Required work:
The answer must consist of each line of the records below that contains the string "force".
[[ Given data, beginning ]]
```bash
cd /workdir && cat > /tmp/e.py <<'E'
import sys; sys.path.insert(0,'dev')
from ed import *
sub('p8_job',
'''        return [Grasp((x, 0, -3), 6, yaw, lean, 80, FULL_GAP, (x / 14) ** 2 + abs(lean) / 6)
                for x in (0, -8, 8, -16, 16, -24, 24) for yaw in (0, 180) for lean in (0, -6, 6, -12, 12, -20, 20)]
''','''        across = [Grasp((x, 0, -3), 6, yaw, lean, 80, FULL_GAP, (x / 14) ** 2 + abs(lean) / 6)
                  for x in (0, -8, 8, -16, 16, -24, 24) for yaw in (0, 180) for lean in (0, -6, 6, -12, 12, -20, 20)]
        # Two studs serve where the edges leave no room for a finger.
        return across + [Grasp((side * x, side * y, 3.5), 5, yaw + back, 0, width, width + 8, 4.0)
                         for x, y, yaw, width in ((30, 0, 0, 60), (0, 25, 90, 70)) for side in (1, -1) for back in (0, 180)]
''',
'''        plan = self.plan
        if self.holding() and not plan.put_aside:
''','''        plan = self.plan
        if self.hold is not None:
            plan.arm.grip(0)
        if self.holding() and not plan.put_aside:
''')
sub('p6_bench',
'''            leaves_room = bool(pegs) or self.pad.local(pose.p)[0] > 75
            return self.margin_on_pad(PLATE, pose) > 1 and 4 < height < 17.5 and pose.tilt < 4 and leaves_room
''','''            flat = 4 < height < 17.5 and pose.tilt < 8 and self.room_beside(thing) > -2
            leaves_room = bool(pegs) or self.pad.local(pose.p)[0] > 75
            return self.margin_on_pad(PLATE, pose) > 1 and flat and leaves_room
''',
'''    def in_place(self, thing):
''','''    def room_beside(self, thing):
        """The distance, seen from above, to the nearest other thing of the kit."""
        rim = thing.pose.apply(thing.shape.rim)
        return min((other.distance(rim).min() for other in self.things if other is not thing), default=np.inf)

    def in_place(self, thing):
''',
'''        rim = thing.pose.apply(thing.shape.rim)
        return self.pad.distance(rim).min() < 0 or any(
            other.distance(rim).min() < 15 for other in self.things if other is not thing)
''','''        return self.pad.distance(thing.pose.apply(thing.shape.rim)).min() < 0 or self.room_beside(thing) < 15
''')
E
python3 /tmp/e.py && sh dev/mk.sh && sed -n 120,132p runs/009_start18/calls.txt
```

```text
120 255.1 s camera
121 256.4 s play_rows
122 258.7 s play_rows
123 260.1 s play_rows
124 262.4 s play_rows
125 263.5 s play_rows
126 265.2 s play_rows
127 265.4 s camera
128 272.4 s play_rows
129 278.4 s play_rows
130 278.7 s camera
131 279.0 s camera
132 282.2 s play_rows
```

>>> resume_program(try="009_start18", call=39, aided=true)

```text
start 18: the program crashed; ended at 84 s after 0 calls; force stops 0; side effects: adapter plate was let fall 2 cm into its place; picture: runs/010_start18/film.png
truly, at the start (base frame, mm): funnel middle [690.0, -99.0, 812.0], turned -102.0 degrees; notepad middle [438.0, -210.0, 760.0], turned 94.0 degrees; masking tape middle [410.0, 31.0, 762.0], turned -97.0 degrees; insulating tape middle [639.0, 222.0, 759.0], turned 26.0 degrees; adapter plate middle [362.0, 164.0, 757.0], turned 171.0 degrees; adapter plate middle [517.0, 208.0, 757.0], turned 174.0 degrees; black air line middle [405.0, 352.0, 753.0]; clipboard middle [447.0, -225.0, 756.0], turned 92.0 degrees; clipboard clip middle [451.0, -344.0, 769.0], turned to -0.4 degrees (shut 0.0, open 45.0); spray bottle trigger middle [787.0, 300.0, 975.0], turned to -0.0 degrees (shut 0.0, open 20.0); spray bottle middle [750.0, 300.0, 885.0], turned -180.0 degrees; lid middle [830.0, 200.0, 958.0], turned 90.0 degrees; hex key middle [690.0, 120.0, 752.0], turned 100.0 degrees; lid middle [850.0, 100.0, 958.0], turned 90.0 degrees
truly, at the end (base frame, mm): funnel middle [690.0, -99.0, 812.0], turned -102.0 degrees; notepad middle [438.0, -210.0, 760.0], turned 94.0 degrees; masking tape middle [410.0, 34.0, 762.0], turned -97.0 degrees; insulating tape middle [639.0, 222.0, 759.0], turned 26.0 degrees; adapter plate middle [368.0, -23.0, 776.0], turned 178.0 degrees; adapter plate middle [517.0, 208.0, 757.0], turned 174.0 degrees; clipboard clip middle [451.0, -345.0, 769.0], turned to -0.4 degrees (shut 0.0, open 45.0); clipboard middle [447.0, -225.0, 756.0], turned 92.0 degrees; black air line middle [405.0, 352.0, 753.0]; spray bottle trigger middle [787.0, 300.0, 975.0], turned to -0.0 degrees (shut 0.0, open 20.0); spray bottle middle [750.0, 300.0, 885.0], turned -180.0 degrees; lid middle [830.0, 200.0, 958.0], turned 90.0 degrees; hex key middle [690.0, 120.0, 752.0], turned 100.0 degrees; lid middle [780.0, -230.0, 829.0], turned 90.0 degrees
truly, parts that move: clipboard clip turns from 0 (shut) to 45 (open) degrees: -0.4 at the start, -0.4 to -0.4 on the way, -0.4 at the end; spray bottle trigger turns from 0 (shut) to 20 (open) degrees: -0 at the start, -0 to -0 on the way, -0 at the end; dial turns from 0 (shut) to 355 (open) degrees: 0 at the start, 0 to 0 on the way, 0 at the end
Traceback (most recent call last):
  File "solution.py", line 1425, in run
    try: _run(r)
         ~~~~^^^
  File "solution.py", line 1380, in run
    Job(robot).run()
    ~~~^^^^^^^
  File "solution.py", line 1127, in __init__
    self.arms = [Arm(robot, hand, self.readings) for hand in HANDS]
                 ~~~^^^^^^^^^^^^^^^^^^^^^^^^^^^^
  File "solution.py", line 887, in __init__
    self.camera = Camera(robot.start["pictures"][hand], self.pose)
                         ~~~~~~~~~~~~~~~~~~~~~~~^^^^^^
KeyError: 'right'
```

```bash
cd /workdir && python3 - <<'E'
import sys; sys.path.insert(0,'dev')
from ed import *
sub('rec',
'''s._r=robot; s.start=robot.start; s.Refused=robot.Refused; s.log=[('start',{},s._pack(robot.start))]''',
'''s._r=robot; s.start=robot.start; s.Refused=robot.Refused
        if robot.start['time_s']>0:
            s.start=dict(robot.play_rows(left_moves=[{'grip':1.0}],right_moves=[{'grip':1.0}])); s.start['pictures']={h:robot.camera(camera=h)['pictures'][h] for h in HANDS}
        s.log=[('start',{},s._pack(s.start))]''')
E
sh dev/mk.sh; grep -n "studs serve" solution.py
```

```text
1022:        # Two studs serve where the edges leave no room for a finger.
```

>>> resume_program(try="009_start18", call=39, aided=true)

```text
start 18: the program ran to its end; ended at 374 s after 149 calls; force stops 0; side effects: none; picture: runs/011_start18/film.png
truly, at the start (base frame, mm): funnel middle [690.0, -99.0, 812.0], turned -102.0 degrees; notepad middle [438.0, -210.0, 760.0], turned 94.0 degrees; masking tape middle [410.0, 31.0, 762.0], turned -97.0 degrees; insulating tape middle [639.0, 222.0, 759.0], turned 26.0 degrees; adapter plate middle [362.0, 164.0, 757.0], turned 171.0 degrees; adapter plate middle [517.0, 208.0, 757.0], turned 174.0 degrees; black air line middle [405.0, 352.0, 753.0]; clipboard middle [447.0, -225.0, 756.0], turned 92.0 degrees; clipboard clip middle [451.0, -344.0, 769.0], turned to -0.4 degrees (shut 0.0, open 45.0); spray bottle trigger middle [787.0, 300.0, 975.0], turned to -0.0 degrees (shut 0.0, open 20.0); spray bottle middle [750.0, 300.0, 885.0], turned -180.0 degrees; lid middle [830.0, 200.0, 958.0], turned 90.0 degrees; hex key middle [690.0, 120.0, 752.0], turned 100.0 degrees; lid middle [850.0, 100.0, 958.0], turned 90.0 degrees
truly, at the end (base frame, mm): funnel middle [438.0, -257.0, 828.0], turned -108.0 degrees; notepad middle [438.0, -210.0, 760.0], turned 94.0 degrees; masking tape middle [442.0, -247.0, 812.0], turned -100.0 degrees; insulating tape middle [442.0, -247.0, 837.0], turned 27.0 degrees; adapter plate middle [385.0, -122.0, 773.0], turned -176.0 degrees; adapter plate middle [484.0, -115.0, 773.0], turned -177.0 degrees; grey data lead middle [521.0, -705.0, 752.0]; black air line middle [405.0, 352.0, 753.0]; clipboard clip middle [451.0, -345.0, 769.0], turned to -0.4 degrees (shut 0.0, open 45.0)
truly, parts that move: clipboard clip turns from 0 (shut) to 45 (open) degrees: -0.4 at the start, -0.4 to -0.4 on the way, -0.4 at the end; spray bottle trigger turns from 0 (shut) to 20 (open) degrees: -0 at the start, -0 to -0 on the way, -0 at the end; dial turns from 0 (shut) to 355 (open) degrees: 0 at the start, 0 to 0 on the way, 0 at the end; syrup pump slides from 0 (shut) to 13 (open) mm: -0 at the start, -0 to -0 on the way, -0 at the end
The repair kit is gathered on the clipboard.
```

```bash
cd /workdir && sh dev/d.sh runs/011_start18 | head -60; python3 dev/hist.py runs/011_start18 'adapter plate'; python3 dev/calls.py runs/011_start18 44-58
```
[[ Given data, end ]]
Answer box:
start 18: the program crashed; ended at 84 s after 0 calls; force stops 0; side effects: adapter plate was let fall 2 cm into its place; picture: runs/010_start18/film.png
start 18: the program ran to its end; ended at 374 s after 149 calls; force stops 0; side effects: none; picture: runs/011_start18/film.png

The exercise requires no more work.